The early slasher films owed a debt to Alfred Hitchcock, whose Psycho in 1960 must have been an inspiration for many of them.  Michael Powell’s Peeping Tom, also from 1960, broke similar ground; the film about a London serial killer had thrust moviegoers into a new world of sensation, and helped create an appetite for what was to come.

Slasher films didn’t win raves or awards, but they did win—and continue to win—a loyal audience.  The appeal of the films is not like that of most movies.  We don’t go just to find out what happens or to see who’s in it.  We go for the visceral experience.  We go to feed our nightmares.  We go to test ourselves—to see if we can survive.

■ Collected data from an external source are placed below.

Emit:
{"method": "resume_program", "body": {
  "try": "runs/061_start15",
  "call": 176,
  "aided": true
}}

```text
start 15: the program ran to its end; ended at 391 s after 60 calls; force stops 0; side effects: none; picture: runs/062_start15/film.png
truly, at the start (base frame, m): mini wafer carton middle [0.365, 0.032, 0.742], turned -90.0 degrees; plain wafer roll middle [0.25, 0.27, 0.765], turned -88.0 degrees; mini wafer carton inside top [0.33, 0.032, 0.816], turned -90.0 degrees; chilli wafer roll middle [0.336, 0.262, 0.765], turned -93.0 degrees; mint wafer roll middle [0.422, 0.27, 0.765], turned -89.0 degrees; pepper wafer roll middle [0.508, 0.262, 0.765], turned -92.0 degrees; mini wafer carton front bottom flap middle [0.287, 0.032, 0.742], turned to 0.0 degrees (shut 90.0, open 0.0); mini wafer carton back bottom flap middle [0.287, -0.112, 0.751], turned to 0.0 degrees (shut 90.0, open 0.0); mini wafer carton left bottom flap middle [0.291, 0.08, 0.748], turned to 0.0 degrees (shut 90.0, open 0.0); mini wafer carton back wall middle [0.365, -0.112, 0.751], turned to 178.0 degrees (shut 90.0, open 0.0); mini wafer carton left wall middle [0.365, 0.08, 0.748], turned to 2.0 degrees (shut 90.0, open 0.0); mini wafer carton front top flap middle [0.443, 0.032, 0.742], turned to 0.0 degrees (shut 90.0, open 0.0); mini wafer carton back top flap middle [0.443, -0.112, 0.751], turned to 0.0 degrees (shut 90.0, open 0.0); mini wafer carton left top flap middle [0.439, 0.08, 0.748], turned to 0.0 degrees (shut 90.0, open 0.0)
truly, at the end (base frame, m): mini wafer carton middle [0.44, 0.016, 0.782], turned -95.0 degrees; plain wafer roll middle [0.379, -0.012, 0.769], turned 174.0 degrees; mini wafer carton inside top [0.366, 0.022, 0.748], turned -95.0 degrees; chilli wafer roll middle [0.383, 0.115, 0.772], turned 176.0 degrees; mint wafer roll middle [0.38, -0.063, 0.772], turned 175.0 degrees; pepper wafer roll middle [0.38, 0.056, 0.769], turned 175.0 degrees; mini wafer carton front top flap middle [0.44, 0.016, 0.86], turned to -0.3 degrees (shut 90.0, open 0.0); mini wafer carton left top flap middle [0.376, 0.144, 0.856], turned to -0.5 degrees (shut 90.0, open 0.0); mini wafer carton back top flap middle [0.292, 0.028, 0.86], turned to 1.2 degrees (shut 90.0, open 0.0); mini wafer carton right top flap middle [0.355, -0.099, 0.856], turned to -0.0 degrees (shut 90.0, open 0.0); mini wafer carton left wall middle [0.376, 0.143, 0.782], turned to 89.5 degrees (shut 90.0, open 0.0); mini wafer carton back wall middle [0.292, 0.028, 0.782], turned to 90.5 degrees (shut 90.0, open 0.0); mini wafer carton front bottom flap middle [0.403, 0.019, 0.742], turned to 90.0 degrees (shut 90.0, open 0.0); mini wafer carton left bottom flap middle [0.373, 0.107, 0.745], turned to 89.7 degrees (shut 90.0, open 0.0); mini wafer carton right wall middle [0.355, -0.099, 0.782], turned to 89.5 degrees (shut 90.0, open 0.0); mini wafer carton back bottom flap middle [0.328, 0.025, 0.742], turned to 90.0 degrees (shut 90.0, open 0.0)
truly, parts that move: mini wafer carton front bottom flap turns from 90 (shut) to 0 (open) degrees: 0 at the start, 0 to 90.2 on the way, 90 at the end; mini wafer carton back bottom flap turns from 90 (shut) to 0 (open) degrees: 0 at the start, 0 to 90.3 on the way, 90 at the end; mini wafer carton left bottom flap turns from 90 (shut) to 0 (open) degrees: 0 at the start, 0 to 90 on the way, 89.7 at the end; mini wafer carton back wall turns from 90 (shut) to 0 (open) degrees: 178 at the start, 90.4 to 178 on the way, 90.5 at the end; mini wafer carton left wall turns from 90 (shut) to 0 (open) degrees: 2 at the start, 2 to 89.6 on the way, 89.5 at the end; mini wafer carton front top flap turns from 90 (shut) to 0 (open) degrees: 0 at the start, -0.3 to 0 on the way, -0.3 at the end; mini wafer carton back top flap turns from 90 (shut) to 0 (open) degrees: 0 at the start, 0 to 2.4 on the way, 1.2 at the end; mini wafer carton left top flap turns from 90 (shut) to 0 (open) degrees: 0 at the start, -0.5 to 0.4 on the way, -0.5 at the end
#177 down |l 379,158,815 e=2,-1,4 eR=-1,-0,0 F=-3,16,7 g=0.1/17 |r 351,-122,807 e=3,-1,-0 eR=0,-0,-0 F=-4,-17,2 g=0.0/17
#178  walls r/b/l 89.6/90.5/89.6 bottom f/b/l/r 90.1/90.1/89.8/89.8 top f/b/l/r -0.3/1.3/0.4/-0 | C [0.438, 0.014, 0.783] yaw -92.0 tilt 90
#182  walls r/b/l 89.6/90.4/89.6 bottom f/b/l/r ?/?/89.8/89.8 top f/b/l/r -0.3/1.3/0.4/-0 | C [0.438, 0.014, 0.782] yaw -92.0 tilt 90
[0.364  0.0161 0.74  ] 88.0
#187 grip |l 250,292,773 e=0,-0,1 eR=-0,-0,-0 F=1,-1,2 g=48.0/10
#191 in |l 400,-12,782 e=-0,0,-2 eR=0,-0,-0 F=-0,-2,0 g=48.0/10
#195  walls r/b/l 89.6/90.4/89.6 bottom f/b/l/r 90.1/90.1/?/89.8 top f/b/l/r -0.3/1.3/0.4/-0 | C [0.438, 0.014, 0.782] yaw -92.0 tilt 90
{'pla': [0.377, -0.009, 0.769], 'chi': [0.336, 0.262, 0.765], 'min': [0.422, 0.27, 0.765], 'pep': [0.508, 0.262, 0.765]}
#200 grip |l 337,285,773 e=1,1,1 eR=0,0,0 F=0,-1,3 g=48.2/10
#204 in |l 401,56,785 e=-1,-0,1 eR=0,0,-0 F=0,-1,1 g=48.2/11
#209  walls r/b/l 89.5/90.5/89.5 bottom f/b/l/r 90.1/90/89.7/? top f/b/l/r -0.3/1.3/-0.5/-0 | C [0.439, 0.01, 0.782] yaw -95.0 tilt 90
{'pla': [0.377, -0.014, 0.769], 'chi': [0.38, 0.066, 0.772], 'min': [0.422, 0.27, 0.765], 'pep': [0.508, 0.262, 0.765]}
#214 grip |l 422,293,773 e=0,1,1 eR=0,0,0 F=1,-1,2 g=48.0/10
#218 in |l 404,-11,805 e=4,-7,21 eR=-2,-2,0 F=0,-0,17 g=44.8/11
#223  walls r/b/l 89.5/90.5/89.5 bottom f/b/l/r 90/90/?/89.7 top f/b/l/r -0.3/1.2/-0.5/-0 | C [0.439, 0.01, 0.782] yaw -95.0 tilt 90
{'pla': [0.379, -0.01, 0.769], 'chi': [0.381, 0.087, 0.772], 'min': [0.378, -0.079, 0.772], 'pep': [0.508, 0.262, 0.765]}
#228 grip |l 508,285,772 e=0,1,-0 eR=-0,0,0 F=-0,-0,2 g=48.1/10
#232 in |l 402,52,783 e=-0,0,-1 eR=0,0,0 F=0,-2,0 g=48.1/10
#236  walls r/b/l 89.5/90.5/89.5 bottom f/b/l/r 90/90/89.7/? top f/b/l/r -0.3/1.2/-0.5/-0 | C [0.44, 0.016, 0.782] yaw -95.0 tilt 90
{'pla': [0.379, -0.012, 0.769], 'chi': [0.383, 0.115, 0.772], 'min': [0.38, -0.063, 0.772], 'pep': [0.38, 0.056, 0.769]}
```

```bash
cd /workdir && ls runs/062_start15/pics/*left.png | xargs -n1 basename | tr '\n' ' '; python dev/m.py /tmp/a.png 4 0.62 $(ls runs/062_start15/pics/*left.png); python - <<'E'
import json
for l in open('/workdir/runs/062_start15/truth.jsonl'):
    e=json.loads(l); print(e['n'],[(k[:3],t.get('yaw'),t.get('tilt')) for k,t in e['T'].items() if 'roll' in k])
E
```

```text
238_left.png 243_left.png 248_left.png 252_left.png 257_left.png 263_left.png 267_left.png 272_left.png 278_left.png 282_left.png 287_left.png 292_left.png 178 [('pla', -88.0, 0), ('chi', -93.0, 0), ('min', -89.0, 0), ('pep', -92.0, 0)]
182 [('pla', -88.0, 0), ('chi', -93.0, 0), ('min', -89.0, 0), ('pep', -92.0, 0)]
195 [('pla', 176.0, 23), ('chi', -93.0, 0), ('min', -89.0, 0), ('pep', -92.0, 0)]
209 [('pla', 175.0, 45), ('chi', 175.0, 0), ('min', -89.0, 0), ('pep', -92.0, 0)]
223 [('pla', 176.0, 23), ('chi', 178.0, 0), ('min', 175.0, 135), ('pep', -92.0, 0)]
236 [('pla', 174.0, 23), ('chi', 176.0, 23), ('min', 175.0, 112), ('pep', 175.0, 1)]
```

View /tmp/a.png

The horror films featured this week are among the most successful at getting under the skin of the people who watch them.  These are not just films with sequels, but bona fide franchises, with series of numbers appended to their titles so we can keep them straight.  (Crooked numbers, in the sports world, refers to numbers greater than one, especially the numbers generated when a team is running up the score.)  Each of the franchises has at least six films to date, and a couple of them number in double digits.

Our theme this week
Horror film franchises from the 1970s to today

The Texas Chain Saw Massacre

texas chain saw massacre

The franchise films
1.  The Texas Chain Saw Massacre (1974), Tobe Hooper, director
2.  The Texas Chainsaw Massacre 2 (1986), Tobe Hooper, director
3.  Leatherface:  The Texas Chainsaw Massacre III (1990), Jeff Burr, director
4.  The Texas Chainsaw Massacre:  The Next Generation (1994), Kim Henkel, director
5.  The Texas Chainsaw Massacre (2003), Marcus Nispel, director
6.  The Texas Chainsaw Massacre:  The Beginning (2006), Jonathan Liebesman, director

texas chain saw massacre_leatherface

The villain
Leatherface, portrayed by Gunnar Hansen (1), Bill Johnson (2), R.A. Mihailoff (3), Robert Jacks (4), Andrew Bryniarski (5, 6)

Overview
Leatherface and his inbred family of cannibals run a gas station somewhere on the backroads of Texas.  Pity the poor travelers who stop to refuel and find the deranged, chainsaw-loving clan who make a practice of abducting and murdering their customers.  (And if a chainsaw isn’t handy, a meat hook will do.)  Leatherface gets his name from the variety of masks that he wears, made from the skin of his victims.  Shocking?  Well, yes it is.  Good to know this is a fictional story, yet the “inspiration” for Leatherface was a real-life figure named Ed Gein, a Wisconsin murderer who had a certain taste for the skin and bones of his victims.  Gein was also the model for a couple of other famous movie villains, Norman Bates and Hannibal Lecter.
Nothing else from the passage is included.